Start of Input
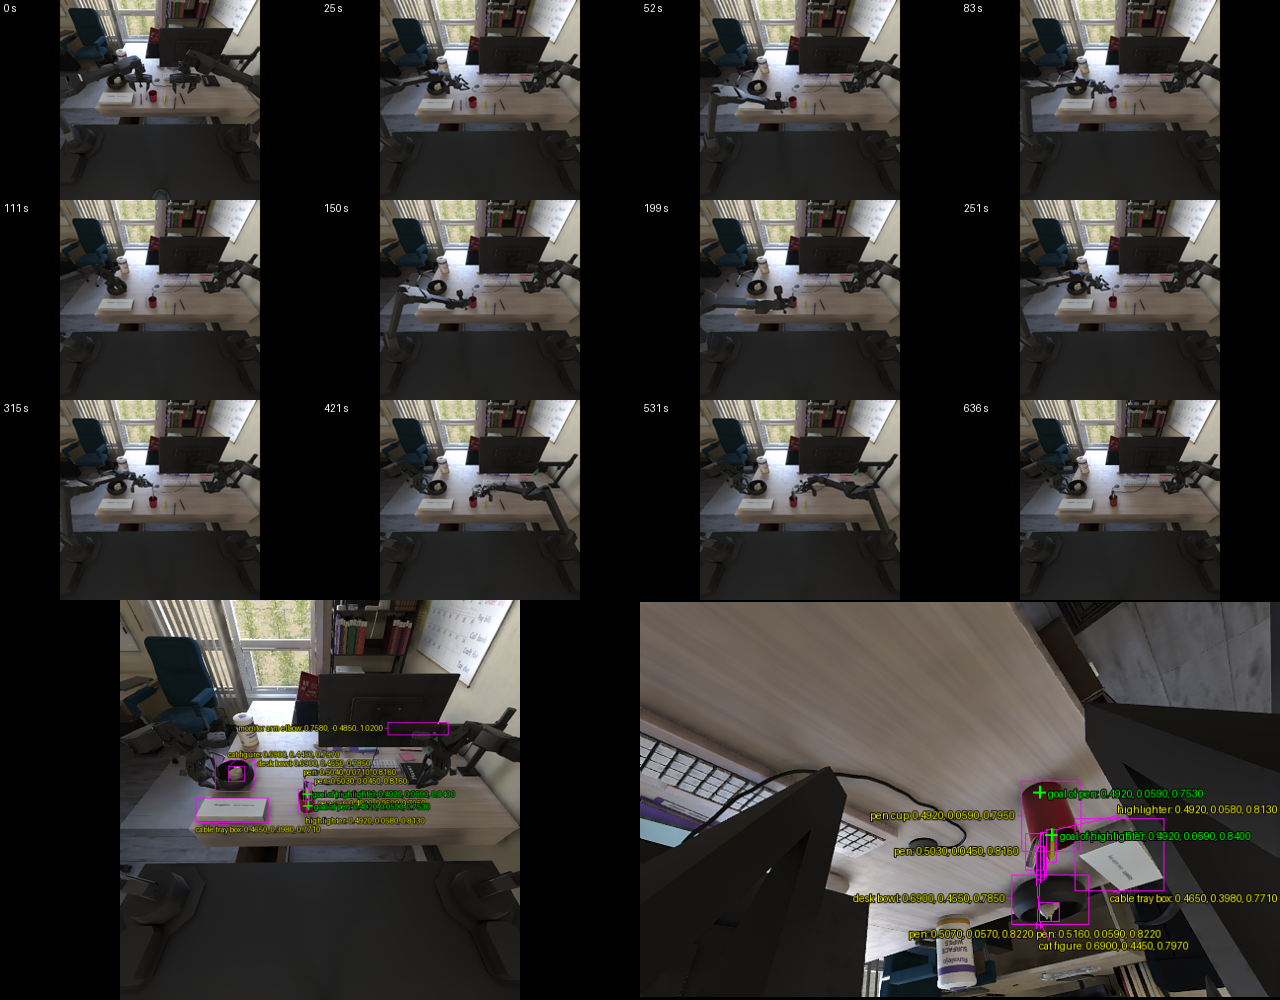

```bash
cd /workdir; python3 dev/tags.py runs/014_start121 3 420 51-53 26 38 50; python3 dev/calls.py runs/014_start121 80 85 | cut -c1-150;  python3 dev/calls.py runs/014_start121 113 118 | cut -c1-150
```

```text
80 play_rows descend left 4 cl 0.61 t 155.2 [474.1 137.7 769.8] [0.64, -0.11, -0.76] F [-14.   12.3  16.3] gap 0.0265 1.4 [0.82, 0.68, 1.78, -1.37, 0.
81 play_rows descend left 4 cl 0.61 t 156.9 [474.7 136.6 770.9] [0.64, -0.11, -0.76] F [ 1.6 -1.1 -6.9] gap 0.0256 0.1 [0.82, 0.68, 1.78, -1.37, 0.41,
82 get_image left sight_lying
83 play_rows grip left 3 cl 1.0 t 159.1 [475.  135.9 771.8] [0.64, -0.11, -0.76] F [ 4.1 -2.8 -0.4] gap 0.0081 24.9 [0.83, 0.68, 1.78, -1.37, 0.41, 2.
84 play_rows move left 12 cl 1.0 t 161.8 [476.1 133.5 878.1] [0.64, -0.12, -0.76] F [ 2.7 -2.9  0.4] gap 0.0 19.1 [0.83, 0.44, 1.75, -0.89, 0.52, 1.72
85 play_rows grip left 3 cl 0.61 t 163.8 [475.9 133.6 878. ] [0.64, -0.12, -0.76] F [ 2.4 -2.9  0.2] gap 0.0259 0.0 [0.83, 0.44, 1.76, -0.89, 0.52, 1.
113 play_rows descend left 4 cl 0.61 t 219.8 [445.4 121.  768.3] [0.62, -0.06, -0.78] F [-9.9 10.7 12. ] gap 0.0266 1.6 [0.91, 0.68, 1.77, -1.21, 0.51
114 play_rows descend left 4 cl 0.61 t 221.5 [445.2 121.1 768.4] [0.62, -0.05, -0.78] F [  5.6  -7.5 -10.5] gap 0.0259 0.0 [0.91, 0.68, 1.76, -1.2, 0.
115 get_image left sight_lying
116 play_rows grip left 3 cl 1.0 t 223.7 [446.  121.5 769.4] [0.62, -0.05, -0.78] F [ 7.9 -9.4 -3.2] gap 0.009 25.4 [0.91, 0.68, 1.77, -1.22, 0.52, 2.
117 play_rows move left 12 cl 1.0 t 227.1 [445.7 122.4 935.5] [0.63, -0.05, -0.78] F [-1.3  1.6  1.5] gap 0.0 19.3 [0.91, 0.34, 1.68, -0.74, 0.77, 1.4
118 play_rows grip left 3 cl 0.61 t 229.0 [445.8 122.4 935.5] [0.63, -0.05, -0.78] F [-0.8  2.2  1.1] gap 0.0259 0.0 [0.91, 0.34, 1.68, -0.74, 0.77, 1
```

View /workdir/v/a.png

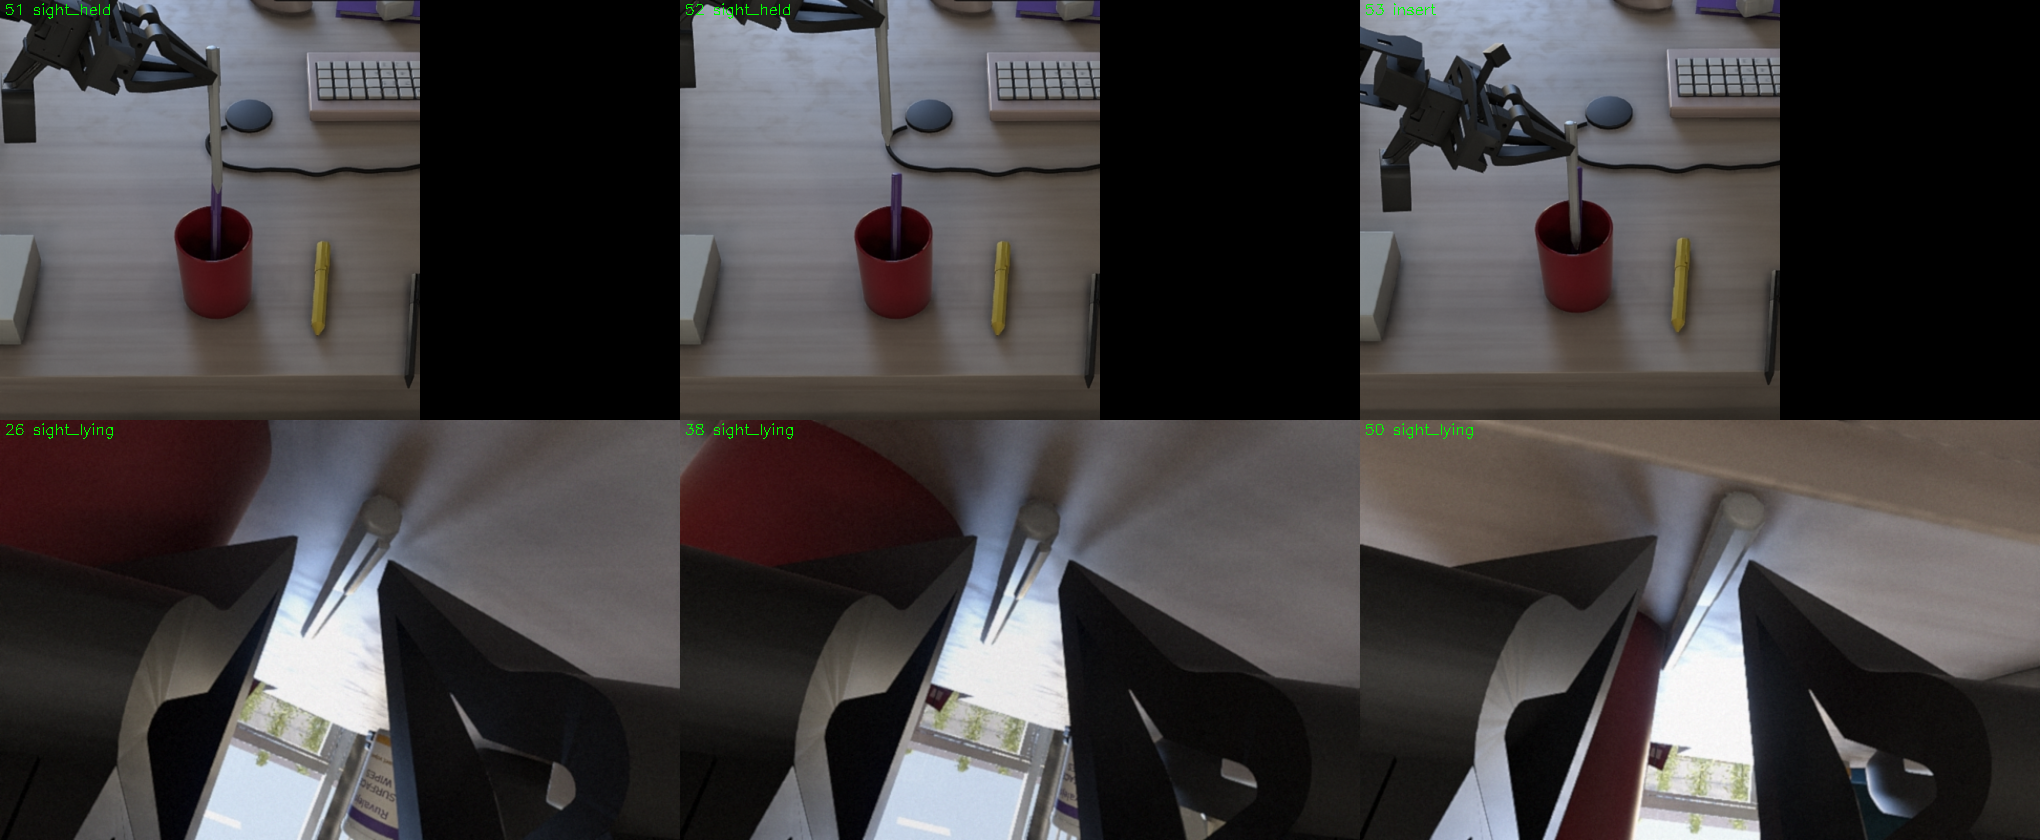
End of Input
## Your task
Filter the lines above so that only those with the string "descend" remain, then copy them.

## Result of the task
80 play_rows descend left 4 cl 0.61 t 155.2 [474.1 137.7 769.8] [0.64, -0.11, -0.76] F [-14.   12.3  16.3] gap 0.0265 1.4 [0.82, 0.68, 1.78, -1.37, 0.
81 play_rows descend left 4 cl 0.61 t 156.9 [474.7 136.6 770.9] [0.64, -0.11, -0.76] F [ 1.6 -1.1 -6.9] gap 0.0256 0.1 [0.82, 0.68, 1.78, -1.37, 0.41,
113 play_rows descend left 4 cl 0.61 t 219.8 [445.4 121.  768.3] [0.62, -0.06, -0.78] F [-9.9 10.7 12. ] gap 0.0266 1.6 [0.91, 0.68, 1.77, -1.21, 0.51
114 play_rows descend left 4 cl 0.61 t 221.5 [445.2 121.1 768.4] [0.62, -0.05, -0.78] F [  5.6  -7.5 -10.5] gap 0.0259 0.0 [0.91, 0.68, 1.76, -1.2, 0.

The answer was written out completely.